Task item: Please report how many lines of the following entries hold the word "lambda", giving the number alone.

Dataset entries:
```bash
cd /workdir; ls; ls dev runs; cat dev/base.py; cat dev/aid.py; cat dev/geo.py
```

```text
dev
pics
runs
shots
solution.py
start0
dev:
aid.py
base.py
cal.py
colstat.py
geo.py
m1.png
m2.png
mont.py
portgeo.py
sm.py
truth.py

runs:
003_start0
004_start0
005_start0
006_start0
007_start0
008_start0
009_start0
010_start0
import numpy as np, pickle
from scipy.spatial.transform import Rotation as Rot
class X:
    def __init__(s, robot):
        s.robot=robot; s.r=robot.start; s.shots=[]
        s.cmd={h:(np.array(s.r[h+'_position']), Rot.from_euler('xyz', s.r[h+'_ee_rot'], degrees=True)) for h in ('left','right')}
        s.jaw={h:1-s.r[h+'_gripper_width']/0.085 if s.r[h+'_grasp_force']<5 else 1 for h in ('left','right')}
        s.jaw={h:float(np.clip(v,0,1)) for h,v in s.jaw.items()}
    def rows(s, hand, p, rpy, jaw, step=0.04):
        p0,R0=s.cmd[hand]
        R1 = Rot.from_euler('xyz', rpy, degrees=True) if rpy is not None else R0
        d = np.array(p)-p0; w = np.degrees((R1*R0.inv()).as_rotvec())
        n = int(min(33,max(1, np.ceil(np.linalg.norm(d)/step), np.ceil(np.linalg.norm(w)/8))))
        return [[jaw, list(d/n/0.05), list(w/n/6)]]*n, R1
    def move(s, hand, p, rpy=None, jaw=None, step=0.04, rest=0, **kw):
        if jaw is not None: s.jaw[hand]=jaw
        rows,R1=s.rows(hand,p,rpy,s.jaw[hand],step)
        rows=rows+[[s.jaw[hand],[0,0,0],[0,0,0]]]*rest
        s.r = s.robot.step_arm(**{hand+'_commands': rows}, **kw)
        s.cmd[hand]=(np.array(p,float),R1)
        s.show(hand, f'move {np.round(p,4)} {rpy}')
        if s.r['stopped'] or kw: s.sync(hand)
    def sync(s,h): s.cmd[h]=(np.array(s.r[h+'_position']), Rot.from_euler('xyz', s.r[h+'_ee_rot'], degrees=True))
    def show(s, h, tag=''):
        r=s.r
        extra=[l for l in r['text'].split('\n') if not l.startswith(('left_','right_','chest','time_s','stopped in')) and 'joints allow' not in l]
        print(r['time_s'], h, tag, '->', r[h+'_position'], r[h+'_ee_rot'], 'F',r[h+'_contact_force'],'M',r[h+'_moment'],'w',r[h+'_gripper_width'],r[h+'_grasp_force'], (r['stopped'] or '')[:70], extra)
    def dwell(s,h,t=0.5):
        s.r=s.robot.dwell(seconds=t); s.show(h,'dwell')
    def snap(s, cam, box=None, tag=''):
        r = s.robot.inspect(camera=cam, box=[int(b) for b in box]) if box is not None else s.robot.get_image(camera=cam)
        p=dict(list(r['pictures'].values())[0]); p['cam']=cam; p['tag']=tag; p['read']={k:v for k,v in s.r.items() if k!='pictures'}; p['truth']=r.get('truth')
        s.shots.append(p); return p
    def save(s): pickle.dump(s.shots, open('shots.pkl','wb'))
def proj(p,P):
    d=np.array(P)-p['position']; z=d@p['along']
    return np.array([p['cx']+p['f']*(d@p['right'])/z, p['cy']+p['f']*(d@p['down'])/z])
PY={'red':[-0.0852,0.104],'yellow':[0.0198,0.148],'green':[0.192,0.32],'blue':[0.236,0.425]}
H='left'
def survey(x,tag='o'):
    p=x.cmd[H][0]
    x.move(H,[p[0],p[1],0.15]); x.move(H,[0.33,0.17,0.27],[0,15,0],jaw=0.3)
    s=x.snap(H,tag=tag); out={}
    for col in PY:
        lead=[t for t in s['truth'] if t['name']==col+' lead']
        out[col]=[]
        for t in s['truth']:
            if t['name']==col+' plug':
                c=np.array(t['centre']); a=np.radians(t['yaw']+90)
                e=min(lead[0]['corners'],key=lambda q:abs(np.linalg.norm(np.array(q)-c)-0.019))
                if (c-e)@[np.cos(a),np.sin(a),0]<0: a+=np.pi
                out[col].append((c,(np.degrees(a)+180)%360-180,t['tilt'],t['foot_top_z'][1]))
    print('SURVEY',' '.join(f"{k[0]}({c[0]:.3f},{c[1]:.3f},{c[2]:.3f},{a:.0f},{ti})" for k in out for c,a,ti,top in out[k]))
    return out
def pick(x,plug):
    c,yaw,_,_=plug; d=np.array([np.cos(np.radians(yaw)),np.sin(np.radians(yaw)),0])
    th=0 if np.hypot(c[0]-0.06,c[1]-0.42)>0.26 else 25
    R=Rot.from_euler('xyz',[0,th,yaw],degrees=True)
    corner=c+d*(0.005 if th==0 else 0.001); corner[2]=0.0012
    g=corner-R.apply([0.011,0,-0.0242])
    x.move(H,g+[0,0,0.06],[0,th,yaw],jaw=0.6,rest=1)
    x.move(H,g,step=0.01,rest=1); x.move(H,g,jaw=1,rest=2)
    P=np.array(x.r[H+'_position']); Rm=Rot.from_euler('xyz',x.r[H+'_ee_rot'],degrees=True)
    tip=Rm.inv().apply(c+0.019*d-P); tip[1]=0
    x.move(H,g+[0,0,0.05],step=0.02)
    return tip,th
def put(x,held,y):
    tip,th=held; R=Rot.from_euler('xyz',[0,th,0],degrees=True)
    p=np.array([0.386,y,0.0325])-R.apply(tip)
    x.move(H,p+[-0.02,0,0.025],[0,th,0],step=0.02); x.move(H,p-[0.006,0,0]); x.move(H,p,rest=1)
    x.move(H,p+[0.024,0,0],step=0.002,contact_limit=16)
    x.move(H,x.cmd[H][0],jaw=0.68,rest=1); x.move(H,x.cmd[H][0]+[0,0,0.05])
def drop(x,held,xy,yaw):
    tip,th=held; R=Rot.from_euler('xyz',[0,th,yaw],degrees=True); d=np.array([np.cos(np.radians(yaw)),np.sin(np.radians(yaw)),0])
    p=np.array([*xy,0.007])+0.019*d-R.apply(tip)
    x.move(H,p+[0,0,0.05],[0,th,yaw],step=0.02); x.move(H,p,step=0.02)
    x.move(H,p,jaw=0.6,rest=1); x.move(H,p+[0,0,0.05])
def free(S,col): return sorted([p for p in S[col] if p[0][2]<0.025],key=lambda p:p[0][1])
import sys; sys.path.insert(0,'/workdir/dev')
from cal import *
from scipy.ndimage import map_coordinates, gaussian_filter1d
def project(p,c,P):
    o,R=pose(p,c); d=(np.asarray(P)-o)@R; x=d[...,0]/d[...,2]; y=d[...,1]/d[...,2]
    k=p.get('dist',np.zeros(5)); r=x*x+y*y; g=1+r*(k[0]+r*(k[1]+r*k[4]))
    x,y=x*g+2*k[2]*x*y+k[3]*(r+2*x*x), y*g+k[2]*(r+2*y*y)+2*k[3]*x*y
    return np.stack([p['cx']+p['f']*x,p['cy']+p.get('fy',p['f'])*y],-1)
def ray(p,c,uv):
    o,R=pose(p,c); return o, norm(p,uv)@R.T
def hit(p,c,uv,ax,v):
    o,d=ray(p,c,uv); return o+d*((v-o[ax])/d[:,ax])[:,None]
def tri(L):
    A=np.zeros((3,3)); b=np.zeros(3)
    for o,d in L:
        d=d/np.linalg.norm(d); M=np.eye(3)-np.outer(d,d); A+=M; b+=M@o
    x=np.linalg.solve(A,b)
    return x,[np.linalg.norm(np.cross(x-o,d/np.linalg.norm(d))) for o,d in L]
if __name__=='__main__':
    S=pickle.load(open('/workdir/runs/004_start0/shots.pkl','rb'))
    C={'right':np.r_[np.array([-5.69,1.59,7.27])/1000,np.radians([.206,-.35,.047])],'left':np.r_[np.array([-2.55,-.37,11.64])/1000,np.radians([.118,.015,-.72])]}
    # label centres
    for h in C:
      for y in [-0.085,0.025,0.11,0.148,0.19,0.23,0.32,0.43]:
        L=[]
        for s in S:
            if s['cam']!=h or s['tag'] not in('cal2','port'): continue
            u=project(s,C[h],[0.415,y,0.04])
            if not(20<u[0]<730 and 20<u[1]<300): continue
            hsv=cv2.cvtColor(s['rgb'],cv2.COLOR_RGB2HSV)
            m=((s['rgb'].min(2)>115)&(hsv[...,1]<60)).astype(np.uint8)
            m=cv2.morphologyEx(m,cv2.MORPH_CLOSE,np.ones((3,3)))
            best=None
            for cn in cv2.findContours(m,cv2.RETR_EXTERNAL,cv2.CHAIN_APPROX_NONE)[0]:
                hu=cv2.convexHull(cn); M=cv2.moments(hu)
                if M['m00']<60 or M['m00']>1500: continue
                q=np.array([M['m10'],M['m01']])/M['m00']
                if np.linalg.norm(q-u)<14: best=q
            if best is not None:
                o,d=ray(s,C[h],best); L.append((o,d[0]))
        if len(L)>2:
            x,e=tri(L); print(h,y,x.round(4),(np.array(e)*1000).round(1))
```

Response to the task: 2